在全球抗生素抗性和对人类微生物群重要性的认识日益提高的背景下，人们对将噬菌体用于治疗目的（称为噬菌体疗法）的潜在用途产生了浓​​厚的兴趣。I期和II期噬菌体治疗的许多临床试验已经结束，表明噬菌体并未带来重大的不良安全隐患。这些临床试验使用没有任何制剂的简单噬菌体悬浮液，并且噬菌体的稳定性是次要关注的问题。噬菌体在溶液中具有有限的稳定性，以及处理和存储这是不可接受的，如果噬菌体是成为调节药物，其中稳定剂量和良好定义的药代动力学和药效学是期间经历在噬菌体滴度显著下降平常的。动物研究表明，噬菌体治疗结局的有效性取决于感染部位递送的噬菌体浓度（即剂量），以及它们靶向和杀死细菌，阻止细菌生长并清除感染的能力。此外，体外和动物研究表明，使用噬菌体鸡尾酒而不是单一噬菌体制剂来获得更好的治疗效果非常重要。由于与宿主抗体或其他清除机制的相互作用而导致体内噬菌体浓度的降低可能需要对噬菌体进行重复给药或采用持续释放的方法。噬菌体细菌种群动态的模型强化了这些观点。令人惊讶的是，由于需要噬菌体鸡尾酒，因此很少有人关注制剂对噬菌体治疗结果的影响，

这篇综述首先着眼于与急，慢性感染的治疗和噬菌体包囊驱动因素相关的临床需求和挑战（通过对评估噬菌体治疗的关键动物研究的综述来告知）。
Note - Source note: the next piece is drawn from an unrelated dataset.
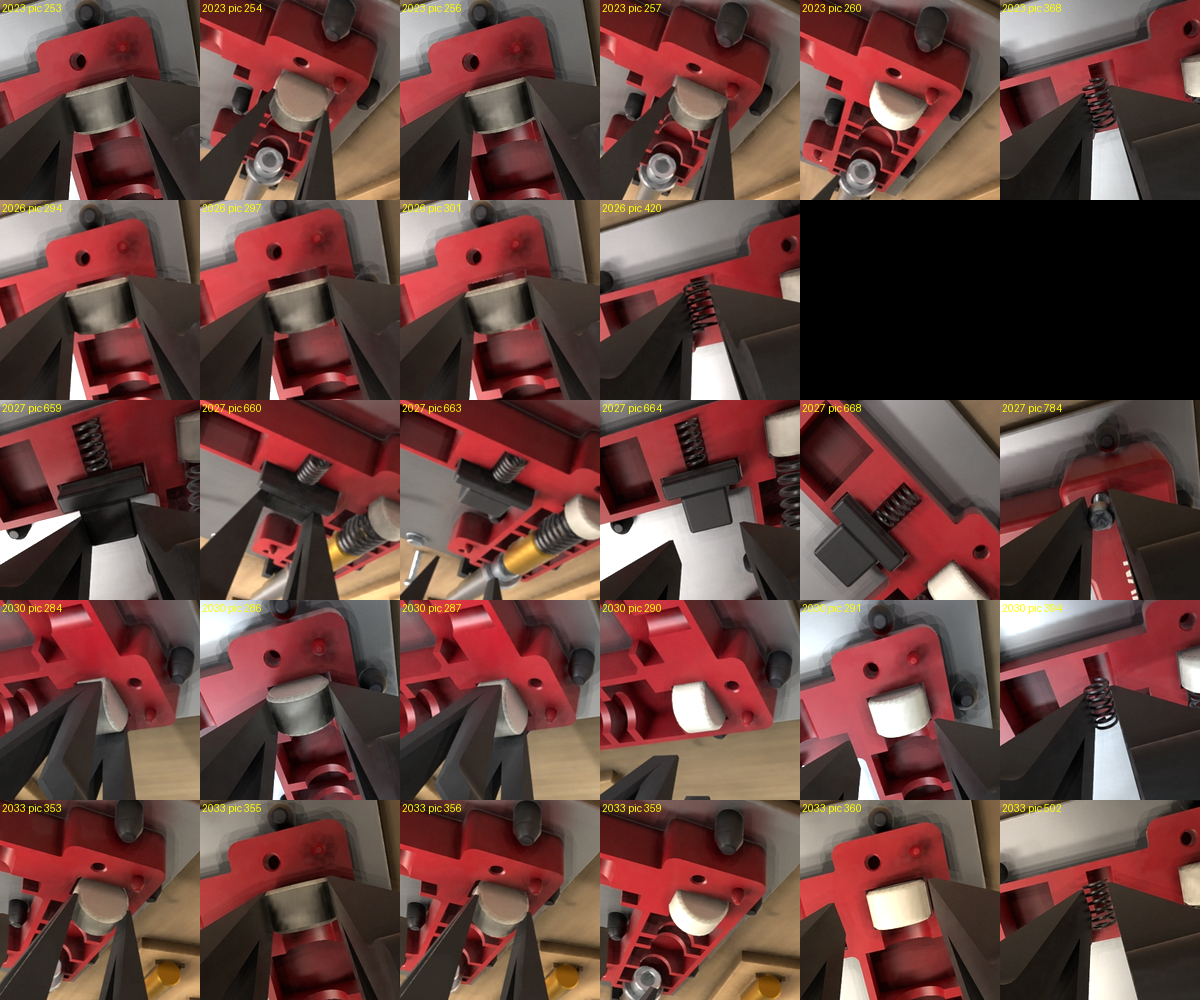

配制和封装的重要驱动因素是保质期和噬菌体的储存，以确保可重复的剂量。其他驱动因素包括噬菌体制剂，用于封装在微粒和纳米颗粒中以进行有效传递，封装在刺激响应系统中，以在感染的目标部位触发受控或持续释放。噬菌体的包囊（例如在脂质体中）也可用于增加噬菌体的循环时间以治疗全身性感染，预防性治疗或治疗细胞内感染。然后，我们继续记录已发表文献中使用的冷冻干燥（冻干），喷雾干燥，乳状液（如软膏，聚合物微粒，纳米颗粒和纳米颗粒）中用于配制和稳定噬菌体的方法，以用于噬菌体在微结构和纳米结构材料中的存储和封装。脂质体。随着噬菌体治疗朝着III期临床试验的方向发展，本综述以寻找有前景的噬菌体微囊和纳米囊封新方法以及这些方法如何解决该领域的空白作为总结。